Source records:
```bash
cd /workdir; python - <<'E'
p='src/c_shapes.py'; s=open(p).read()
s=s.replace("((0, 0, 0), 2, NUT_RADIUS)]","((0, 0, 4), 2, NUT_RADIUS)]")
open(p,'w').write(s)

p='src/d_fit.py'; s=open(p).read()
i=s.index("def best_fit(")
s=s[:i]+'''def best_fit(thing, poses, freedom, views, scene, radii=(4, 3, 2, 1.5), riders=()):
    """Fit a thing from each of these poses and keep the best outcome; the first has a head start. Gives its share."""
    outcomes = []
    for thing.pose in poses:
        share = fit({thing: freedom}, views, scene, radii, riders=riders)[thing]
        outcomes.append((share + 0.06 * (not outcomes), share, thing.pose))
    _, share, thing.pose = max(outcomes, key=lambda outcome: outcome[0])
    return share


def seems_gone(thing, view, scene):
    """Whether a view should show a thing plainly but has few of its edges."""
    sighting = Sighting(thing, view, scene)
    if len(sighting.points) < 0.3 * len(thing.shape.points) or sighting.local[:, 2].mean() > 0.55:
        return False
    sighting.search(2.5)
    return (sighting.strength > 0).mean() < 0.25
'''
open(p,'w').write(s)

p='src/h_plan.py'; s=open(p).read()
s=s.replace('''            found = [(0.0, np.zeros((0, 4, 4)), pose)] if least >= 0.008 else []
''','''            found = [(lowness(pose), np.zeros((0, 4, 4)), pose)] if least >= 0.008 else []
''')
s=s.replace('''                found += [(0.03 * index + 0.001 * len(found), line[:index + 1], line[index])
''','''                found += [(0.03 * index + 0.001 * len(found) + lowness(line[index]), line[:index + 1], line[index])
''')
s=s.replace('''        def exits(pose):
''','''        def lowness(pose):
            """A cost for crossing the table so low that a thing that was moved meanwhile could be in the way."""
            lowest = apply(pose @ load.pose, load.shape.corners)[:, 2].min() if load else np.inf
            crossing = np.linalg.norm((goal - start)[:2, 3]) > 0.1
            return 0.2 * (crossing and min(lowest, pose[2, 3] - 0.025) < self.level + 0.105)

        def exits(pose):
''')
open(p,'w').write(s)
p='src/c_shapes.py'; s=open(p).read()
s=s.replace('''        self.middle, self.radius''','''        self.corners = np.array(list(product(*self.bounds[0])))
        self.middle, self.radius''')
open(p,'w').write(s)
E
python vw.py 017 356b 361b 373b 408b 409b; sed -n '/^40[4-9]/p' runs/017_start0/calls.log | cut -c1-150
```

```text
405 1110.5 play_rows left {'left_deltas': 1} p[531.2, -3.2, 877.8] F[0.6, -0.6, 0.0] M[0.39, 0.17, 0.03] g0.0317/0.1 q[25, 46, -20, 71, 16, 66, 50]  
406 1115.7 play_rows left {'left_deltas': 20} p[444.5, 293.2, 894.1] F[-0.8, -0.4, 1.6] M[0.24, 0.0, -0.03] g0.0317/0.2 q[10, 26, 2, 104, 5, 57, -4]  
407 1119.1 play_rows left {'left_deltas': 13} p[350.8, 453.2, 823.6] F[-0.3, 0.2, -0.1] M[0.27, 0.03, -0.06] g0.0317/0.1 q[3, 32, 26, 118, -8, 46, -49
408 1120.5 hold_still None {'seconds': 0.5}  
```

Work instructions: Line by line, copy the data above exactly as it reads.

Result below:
```bash
cd /workdir; python - <<'E'
p='src/c_shapes.py'; s=open(p).read()
s=s.replace("((0, 0, 0), 2, NUT_RADIUS)]","((0, 0, 4), 2, NUT_RADIUS)]")
open(p,'w').write(s)

p='src/d_fit.py'; s=open(p).read()
i=s.index("def best_fit(")
s=s[:i]+'''def best_fit(thing, poses, freedom, views, scene, radii=(4, 3, 2, 1.5), riders=()):
    """Fit a thing from each of these poses and keep the best outcome; the first has a head start. Gives its share."""
    outcomes = []
    for thing.pose in poses:
        share = fit({thing: freedom}, views, scene, radii, riders=riders)[thing]
        outcomes.append((share + 0.06 * (not outcomes), share, thing.pose))
    _, share, thing.pose = max(outcomes, key=lambda outcome: outcome[0])
    return share


def seems_gone(thing, view, scene):
    """Whether a view should show a thing plainly but has few of its edges."""
    sighting = Sighting(thing, view, scene)
    if len(sighting.points) < 0.3 * len(thing.shape.points) or sighting.local[:, 2].mean() > 0.55:
        return False
    sighting.search(2.5)
    return (sighting.strength > 0).mean() < 0.25
'''
open(p,'w').write(s)

p='src/h_plan.py'; s=open(p).read()
s=s.replace('''            found = [(0.0, np.zeros((0, 4, 4)), pose)] if least >= 0.008 else []
''','''            found = [(lowness(pose), np.zeros((0, 4, 4)), pose)] if least >= 0.008 else []
''')
s=s.replace('''                found += [(0.03 * index + 0.001 * len(found), line[:index + 1], line[index])
''','''                found += [(0.03 * index + 0.001 * len(found) + lowness(line[index]), line[:index + 1], line[index])
''')
s=s.replace('''        def exits(pose):
''','''        def lowness(pose):
            """A cost for crossing the table so low that a thing that was moved meanwhile could be in the way."""
            lowest = apply(pose @ load.pose, load.shape.corners)[:, 2].min() if load else np.inf
            crossing = np.linalg.norm((goal - start)[:2, 3]) > 0.1
            return 0.2 * (crossing and min(lowest, pose[2, 3] - 0.025) < self.level + 0.105)

        def exits(pose):
''')
open(p,'w').write(s)
p='src/c_shapes.py'; s=open(p).read()
s=s.replace('''        self.middle, self.radius''','''        self.corners = np.array(list(product(*self.bounds[0])))
        self.middle, self.radius''')
open(p,'w').write(s)
E
python vw.py 017 356b 361b 373b 408b 409b; sed -n '/^40[4-9]/p' runs/017_start0/calls.log | cut -c1-150
```

```text
405 1110.5 play_rows left {'left_deltas': 1} p[531.2, -3.2, 877.8] F[0.6, -0.6, 0.0] M[0.39, 0.17, 0.03] g0.0317/0.1 q[25, 46, -20, 71, 16, 66, 50]  
406 1115.7 play_rows left {'left_deltas': 20} p[444.5, 293.2, 894.1] F[-0.8, -0.4, 1.6] M[0.24, 0.0, -0.03] g0.0317/0.2 q[10, 26, 2, 104, 5, 57, -4]  
407 1119.1 play_rows left {'left_deltas': 13} p[350.8, 453.2, 823.6] F[-0.3, 0.2, -0.1] M[0.27, 0.03, -0.06] g0.0317/0.1 q[3, 32, 26, 118, -8, 46, -49
408 1120.5 hold_still None {'seconds': 0.5}  
```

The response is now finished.